What next? I do want to jazz up my game this year without risking a lot of money or radically changing the way I do business. Growth is already returning to Curio City as the economic recovery finally trickles down to the middle class. How do I enhance that without risking it? Facebook advertising didn’t work. I decided against selling on Amazon. What next?


Next week: The dread Ess-Eee-Oh puts in another appearance.

Friday, March 09, 2012

The Gambler

My Facebook advertising experiment needed to generate $2,500 to be an unqualified success; $1,500 would have justified continuing and refining the ads. I was sure that it would at least recoup its $350 up-front cost – that’s only 10 sales, after all. Actual sales that I can pin to FB ads: $0. This year’s FB referrals fell by 34% over the same period LY, from 56 to 37. My “weekly total people reached” moving average rose from 47 to 42,158. The only result I’m seeing from that 10,000-fold increase is a spike in marketing pitches. I did pick up seven new “Likes,” which might be worth slightly more than zero. Very slightly.

The ad agency had strongly recommended linking the ads to my FB page rather than to my store, as most FB users don’t like to leave FB. You’re apparently supposed to send them to a landing page with a “click for special offer” gimmick that gives people a discount code and refers them to your website. That might have worked a little better…but spending extra to generate discounted sales is a losing strategy.

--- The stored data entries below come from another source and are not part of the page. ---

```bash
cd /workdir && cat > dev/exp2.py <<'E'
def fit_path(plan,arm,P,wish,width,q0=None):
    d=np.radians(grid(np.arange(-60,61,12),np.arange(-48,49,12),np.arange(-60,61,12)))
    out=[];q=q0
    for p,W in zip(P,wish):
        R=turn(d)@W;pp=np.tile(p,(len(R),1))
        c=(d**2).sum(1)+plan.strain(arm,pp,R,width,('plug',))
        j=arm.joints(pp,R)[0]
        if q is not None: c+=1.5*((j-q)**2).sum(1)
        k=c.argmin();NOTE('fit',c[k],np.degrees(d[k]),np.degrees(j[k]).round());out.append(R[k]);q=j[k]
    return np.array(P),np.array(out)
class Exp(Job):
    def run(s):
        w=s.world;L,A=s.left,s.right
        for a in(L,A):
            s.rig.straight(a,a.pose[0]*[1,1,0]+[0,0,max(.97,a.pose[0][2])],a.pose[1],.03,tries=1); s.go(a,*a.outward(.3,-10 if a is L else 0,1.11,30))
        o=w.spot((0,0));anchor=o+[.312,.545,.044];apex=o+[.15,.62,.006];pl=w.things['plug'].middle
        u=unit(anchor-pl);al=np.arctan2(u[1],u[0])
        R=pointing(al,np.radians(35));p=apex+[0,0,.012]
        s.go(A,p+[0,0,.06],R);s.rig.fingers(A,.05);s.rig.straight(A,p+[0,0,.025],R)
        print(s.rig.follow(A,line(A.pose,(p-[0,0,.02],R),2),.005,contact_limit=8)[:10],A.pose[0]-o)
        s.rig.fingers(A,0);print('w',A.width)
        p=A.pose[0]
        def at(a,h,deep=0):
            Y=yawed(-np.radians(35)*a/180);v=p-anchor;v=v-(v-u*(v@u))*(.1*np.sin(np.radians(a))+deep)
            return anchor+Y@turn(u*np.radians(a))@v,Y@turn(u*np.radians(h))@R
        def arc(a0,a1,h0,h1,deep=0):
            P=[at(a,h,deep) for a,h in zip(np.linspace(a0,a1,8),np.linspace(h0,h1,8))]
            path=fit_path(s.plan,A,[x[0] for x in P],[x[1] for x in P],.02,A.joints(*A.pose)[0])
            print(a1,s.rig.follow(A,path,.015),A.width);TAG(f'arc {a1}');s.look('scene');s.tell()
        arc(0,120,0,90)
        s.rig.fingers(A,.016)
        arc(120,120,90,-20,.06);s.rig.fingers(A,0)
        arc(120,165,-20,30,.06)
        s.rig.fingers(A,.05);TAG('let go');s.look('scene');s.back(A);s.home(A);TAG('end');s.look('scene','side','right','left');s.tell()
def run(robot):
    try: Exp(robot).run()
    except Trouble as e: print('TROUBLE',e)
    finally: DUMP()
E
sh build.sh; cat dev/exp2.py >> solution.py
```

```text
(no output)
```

So that unambiguous failure makes the cancellation decision easy. I spent $700 on three tests over two years to prove to myself that FB advertising is 100% worthless for selling products.

OK, I gambled and lost. What now? It just so happens that I’m weighing another gamble. That will be next week’s post.

Friday, March 02, 2012

It's a Lock


Back in December a customer asked why there was no lock icon on my checkout page. Huh? The page is secured under an “https” URL and my SSL certificate is up to date, and yet there it was: An open lock icon. I made a note to ask my developer the next time I needed to hire him for other work.

This week I was checking out an unrelated Internet Explorer bug report. I was aghast when my checkout page popped up a security warning. When I told it to load only the secure content, my Facebook “Like” button disappeared.

Hmm.

A few versions back, Turnkey implemented a Facebook plugin for Sunshop, but I could never figure out how it was supposed to work and I didn’t need it anyway since I had implemented some FB code on my own. Now it looked like I’d have to remove my custom code and either use their plugin or drop the “Like” button entirely. This would be much more daunting than it ought to be. When I finally remembered where I had inserted that code ages ago, I noticed that it linked to a plain old non-secure “http” URL.

Just for kicks, I changed the “http” to “https”. Lo and behold, it worked! The error message is gone, the lock icon looks locked, and the Like button seems to work.

I really ought to be paying myself more.